The type of racism that feeds the BNP is already there, circulating in the mainstream media and in the common sense everyday language of both white British and long-settled minorities (including Jews). It is this we have to tackle, not the presence of immigrants - just as assuming that solving the Iz-Pal conflict will magically make antisemitism disappear.

One caveat to what I'm saying. I don't think the BNP vote is purely fueled by racism, or that all BNP voters are racism. There are other factors and motivations too, among some of them, such as disaffection from the political system, a sense of being failed by the mainstream parties and by the labour movement, a lack of radical alternatives to the mainstream parties, anti-elitism, a general alienation from politics, etc.

--

Migreli, I basically agree with all of what you say. Except maybe the final sentence. I'm not sure of the specific Hitchens statement you're referring to (although I should!) If Hitch said the Zionists, then I agree with you. But I think there is a case to be made that some Zionists have and do exploit the Holocaust in cynical ways. I wouldn't make that case, but I don't think that making it is automatically a racist argument.

--

I think both these related issues strengthen me in coming to the view that we need to dispense with talking about antisemitic or racist people, and start talking to antisemitic arguments, discourse and actions. This is a position I have expressed in comment threads here (in relation to antisemitism) and more sketchily here (in relation to the BNP).
TNC said…
Bob writes:

"There is, of course, a "spike", as the CST puts it, in antisemitic incidents every time the Iz-Pal situation flares up. There is, in this sense, a relationship. But the "cause" comes before this..."

Perhaps some folks need to remember the difference between causality and correlation. They are not the same.
2yyiam said…
Hasan is not stating that Jews cause anti-Semitism, he is arguing that Israel causes it - big difference.

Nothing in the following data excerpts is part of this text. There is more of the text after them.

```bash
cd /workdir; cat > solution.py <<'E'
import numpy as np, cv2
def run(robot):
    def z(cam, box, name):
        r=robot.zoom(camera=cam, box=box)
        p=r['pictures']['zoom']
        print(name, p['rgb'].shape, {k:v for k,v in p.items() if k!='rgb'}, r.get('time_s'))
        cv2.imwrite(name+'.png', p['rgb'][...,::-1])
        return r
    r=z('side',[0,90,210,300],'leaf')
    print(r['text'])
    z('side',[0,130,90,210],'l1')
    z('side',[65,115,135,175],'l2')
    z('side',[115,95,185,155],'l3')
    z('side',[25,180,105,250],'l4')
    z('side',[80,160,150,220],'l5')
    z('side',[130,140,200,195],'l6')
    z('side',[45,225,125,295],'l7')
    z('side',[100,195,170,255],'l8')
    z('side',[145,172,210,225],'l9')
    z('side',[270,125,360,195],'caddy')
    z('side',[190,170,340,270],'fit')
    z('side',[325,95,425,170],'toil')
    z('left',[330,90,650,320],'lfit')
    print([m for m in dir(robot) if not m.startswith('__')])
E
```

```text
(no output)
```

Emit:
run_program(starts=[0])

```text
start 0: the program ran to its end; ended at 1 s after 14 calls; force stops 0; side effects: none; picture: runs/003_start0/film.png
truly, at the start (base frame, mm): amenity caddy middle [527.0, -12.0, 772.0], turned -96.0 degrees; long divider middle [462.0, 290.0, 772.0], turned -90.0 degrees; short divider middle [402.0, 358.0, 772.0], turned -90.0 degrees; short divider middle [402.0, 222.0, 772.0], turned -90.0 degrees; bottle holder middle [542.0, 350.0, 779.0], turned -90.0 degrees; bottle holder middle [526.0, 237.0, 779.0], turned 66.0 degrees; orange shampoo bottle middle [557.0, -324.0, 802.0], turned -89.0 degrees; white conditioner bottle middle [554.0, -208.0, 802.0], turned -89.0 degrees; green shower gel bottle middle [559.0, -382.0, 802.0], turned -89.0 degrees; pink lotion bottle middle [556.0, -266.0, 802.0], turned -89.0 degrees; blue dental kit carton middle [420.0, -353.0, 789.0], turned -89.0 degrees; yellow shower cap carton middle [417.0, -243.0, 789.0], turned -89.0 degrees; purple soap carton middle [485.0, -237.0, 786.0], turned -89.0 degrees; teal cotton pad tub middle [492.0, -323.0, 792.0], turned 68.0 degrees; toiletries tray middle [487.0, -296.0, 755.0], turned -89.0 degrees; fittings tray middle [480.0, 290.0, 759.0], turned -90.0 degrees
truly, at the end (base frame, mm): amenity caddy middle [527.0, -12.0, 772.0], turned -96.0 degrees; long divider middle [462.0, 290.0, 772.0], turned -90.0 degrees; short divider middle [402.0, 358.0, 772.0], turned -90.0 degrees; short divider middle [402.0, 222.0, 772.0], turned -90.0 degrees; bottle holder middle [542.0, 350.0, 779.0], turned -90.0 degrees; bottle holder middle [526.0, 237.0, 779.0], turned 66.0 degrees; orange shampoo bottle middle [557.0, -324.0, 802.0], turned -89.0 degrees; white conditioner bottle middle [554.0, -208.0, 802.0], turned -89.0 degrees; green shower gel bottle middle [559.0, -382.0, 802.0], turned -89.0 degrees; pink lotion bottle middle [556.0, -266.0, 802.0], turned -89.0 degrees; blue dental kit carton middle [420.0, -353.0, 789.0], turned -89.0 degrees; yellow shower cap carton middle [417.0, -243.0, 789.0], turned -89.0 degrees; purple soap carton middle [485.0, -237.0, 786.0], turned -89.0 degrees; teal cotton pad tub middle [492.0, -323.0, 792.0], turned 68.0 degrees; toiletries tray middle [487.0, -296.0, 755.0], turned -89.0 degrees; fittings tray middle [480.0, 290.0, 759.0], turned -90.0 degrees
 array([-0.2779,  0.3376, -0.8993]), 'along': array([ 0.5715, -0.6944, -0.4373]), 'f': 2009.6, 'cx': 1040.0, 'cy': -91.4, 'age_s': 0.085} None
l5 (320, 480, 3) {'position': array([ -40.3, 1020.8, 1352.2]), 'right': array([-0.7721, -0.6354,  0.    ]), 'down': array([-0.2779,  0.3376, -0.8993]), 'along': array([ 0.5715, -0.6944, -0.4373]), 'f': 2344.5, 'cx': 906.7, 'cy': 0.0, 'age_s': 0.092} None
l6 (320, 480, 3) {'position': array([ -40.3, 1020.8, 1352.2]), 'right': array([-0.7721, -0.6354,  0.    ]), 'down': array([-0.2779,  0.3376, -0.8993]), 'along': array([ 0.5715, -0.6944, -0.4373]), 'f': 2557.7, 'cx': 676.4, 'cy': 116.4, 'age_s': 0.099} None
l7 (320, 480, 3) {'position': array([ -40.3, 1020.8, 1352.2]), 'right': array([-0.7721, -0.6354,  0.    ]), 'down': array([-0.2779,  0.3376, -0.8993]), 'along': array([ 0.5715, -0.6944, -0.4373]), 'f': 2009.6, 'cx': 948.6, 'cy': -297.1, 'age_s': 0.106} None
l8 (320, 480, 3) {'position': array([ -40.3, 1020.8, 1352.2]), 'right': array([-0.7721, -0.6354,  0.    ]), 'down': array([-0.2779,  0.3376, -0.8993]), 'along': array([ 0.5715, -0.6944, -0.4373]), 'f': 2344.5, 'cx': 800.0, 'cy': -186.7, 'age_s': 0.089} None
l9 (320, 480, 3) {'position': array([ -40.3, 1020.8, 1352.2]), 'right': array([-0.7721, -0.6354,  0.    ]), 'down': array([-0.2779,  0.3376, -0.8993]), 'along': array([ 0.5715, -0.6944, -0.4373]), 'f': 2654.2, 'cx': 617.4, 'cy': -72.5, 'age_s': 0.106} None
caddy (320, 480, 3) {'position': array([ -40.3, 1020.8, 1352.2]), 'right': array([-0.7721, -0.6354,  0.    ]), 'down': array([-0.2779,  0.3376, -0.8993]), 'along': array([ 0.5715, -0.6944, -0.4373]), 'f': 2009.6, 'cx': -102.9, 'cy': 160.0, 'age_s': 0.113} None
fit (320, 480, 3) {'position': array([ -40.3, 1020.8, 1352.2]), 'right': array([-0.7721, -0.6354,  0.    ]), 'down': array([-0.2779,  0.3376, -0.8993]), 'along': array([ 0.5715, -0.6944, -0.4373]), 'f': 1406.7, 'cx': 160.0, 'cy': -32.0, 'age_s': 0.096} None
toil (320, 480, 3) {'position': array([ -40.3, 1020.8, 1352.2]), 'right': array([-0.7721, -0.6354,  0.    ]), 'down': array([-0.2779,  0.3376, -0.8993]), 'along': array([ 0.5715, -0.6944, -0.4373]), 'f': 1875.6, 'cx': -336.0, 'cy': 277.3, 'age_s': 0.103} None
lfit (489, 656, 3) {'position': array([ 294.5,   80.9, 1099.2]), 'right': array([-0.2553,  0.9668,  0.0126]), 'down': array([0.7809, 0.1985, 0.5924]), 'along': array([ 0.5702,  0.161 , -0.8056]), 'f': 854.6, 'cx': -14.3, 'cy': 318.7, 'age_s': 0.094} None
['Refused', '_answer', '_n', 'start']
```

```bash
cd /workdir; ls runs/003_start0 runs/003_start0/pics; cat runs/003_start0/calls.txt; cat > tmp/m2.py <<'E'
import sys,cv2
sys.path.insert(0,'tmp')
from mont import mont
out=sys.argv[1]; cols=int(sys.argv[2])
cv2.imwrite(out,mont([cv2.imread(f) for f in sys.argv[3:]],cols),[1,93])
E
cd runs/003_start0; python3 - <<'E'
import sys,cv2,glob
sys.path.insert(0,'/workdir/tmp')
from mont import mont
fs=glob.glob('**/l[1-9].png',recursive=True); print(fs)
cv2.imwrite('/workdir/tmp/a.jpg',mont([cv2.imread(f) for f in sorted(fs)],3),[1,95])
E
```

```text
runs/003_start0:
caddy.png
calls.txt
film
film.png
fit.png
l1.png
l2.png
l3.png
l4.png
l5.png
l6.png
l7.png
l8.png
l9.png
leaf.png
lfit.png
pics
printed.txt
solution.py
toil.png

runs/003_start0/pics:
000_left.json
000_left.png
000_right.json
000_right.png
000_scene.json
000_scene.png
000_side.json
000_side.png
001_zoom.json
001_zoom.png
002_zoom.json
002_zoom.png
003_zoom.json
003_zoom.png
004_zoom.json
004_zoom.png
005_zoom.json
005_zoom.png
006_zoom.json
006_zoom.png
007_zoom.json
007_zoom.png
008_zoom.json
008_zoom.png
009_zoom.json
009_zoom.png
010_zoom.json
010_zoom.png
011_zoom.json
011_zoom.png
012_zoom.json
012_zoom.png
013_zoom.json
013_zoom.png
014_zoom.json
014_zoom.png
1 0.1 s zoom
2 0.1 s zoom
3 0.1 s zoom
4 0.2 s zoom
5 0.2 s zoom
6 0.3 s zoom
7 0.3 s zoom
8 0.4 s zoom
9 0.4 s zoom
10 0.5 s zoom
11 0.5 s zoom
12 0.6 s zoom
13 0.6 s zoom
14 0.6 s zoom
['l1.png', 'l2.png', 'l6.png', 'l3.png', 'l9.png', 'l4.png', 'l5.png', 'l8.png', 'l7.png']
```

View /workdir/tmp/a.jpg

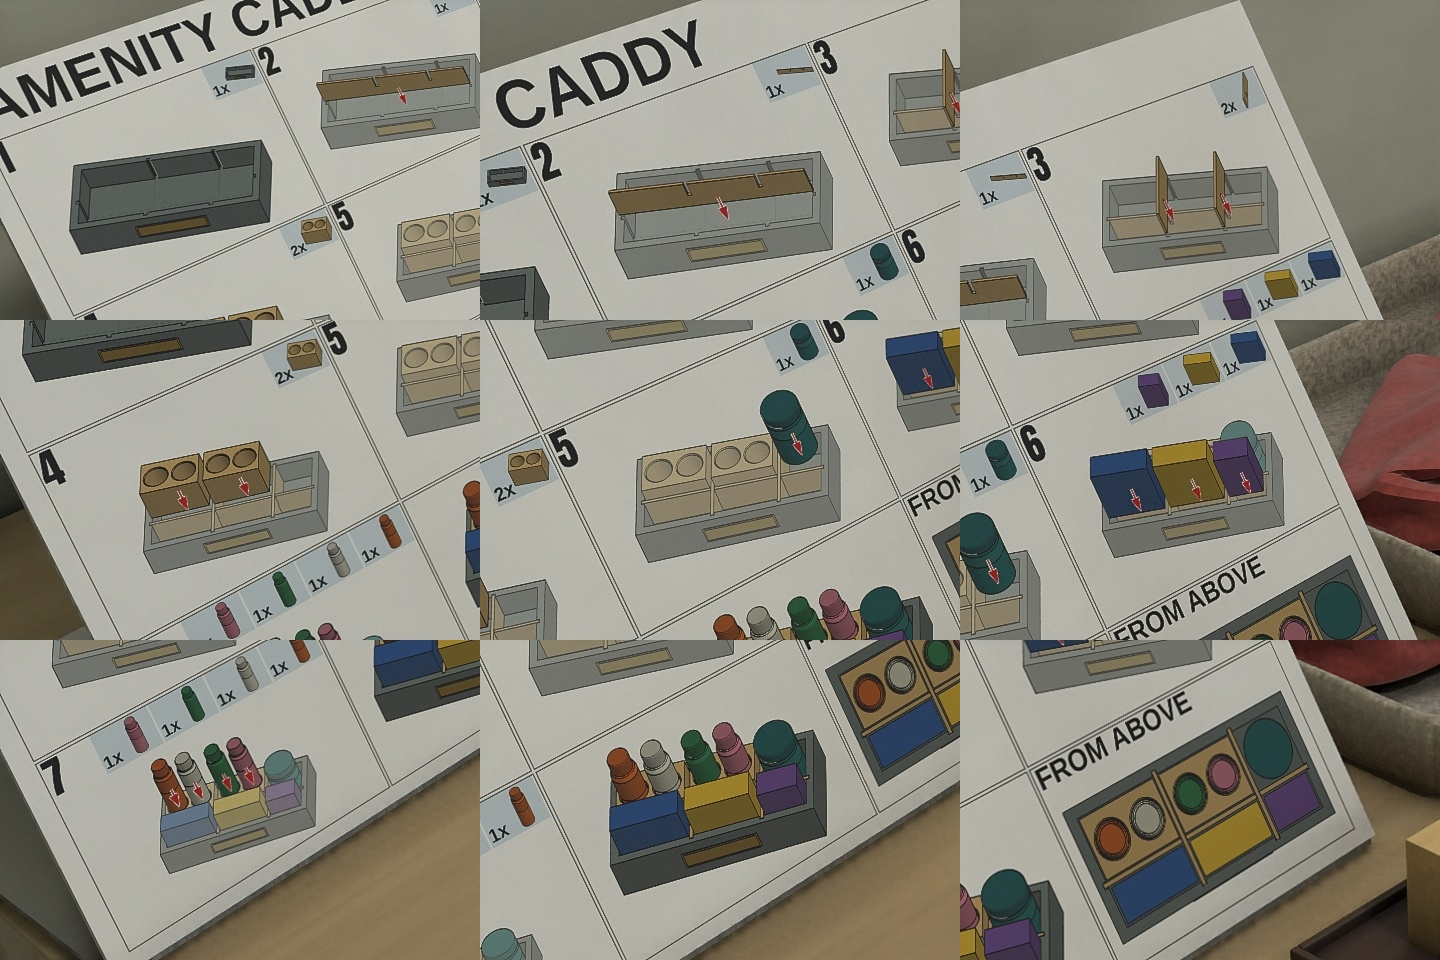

Also perhaps 'cause' is the wrong word in this particular article as you point out the cause far preceeds any current 'spikes,' but I would argue that Israel contributes to anti-Semetism as highlighted by the CST.
TNC said…
"Hasan is not stating that Jews cause anti-Semitism, he is arguing that Israel causes it - big difference."

No. It really is not that big of difference. It might make a big difference to radical anti-Zionists but most Jews see through the b.s.

The sort of "anti-Zionism" common in Islamic countries is based on a long foundation of Jew hatred. It predates the formation of the modern state of Israel (20th century) or the Zionist movement (19th century).